No surprise there, not with the Bears playing the Cowboys on “Monday Night Football.”

Here’s the odd part: The place had a good feeling. In fact, on some level, it felt better than U.S. Cellular Field did on Sunday, with the White Sox trying to hang on to their unexpected chance to win the American League Central.

The Cubs are ending 2012 against the only team they have outperformed, the Astros, yet Tony Campana was happily making like a whippet during batting practice. He must have covered 100 feet trying to get to one fly ball, while the crowd around the batting cage laughed and joked like kids on spring break.

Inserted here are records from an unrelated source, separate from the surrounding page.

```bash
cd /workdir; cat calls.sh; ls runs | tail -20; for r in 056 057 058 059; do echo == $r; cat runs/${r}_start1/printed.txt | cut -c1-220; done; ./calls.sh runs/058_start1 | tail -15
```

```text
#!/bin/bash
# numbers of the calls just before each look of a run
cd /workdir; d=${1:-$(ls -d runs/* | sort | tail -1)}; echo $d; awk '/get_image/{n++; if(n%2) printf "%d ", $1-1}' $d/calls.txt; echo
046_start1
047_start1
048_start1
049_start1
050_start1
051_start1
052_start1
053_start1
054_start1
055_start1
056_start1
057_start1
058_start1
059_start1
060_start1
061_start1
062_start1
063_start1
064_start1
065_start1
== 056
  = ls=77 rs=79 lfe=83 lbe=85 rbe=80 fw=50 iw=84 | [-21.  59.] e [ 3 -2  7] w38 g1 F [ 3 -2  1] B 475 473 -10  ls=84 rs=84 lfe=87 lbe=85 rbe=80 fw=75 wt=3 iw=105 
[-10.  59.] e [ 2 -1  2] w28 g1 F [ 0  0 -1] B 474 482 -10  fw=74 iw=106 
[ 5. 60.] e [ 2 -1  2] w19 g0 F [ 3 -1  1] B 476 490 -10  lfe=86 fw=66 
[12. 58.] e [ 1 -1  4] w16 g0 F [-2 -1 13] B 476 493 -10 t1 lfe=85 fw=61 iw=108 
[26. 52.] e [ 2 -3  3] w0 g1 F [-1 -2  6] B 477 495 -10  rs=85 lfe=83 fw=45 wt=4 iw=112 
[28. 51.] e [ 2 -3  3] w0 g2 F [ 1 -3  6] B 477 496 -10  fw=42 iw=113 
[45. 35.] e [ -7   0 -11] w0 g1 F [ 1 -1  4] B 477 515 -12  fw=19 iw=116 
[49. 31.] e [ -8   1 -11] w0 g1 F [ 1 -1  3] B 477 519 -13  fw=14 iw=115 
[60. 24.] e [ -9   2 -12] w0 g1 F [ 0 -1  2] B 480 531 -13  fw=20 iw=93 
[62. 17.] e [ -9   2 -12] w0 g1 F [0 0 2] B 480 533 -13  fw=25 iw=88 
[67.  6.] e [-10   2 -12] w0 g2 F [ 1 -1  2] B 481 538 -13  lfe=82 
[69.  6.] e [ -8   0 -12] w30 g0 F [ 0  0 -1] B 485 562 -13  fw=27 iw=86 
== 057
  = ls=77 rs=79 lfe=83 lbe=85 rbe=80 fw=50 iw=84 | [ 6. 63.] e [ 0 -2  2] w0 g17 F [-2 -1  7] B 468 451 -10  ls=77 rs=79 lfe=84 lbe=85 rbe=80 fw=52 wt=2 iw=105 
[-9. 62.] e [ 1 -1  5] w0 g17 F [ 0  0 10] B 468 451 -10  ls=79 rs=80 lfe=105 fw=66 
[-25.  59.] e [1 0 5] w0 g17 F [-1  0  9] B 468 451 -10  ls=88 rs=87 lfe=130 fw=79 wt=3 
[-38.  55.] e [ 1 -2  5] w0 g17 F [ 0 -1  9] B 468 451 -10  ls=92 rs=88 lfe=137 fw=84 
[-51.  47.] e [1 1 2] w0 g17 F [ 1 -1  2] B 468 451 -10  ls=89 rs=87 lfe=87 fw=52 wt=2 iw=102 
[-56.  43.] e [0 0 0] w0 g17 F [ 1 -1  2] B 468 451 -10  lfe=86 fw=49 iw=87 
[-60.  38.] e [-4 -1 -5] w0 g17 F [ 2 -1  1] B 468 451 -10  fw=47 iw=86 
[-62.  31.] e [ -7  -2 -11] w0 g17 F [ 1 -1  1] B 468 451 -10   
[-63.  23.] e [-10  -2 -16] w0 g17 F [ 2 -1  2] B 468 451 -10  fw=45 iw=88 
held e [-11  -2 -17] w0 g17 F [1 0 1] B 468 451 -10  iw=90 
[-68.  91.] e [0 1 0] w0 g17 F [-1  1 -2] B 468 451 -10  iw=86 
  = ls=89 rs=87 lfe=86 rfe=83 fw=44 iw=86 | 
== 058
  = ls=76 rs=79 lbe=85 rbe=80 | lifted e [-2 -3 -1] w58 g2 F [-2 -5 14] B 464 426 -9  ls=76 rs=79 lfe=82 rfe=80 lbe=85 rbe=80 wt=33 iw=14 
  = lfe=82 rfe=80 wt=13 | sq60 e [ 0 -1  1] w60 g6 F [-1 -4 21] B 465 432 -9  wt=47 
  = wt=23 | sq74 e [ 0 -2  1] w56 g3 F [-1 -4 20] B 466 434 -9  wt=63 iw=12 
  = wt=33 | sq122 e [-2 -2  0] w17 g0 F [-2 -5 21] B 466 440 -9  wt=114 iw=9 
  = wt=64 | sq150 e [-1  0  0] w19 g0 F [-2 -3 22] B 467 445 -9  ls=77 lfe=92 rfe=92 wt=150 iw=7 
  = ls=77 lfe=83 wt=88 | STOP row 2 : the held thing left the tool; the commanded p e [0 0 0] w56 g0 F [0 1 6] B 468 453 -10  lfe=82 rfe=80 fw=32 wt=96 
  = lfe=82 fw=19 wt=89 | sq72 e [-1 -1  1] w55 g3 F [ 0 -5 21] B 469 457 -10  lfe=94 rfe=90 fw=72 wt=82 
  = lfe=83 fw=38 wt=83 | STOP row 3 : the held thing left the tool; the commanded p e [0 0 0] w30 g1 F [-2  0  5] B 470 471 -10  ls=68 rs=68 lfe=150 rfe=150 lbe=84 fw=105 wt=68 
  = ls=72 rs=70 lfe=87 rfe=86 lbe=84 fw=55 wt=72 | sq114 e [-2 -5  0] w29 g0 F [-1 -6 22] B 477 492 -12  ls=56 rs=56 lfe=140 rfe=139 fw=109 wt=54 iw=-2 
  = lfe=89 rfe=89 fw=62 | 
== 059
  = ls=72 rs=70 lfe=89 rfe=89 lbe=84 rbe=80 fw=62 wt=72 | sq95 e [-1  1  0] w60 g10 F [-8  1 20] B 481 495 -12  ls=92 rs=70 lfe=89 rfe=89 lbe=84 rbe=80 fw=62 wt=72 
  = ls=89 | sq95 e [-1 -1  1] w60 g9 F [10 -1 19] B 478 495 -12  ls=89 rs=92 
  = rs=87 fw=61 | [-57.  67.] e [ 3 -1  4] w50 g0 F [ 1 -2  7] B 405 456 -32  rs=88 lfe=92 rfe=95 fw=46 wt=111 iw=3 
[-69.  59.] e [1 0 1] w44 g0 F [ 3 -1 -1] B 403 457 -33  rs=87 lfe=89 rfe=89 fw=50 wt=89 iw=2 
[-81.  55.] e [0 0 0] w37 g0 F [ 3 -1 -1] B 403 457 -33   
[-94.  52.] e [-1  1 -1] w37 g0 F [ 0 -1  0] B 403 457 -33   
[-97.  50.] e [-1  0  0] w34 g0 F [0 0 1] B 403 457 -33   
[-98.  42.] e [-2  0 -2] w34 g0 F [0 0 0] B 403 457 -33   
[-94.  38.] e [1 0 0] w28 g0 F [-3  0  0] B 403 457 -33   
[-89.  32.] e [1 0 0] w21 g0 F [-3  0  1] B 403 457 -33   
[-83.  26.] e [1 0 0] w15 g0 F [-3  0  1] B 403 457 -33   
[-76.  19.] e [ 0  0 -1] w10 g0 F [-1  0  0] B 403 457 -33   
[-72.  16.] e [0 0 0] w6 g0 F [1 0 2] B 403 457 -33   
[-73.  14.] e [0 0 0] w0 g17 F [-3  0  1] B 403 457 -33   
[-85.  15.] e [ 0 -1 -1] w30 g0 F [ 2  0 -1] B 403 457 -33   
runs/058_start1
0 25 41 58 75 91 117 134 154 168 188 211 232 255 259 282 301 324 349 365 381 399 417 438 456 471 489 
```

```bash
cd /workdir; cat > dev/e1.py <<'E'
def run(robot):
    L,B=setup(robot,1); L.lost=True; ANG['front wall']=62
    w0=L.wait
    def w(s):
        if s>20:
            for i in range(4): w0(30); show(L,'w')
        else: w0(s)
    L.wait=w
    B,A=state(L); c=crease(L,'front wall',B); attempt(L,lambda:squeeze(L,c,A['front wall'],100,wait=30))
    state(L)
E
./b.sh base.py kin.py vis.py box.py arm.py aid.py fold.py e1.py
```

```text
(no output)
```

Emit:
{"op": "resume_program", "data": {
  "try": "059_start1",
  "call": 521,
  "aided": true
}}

Unlike many of their fans, these guys don’t measure the season by the standings. And they know they have a couple more seasons to get it together before they have to do the hard part, winning.

“(We’re) definitely going the right direction,” manager Dale Sveum said. “There are some growing pains with that, as well. We’re all confident in the plan Theo (Epstein), Jed (Hoyer) and their guys are putting together. We understand where we’ll get to. Sometimes it just takes some time, but we’re all confident in the procedures of it.”

You’ve got to walk before you can run, and even walking feels good when you’re used to being knee-capped this time of year. The Cubs have found a way to turn their losingest season since 1966 into a productive one.

They have done a lot more things right than you would suspect.

For instance:

They’ve found the right manager for the job.

Sveum has been steady as she goes from spring training through the trade-deadline dumping of talent and the September showcases. He just might still be on the job when the Cubs win their second postseason series since 1908, if not the World Series.

Sveum, given a three-year contract when Epstein hired him last November, has created a great atmosphere for players while serving as an extension of the front office.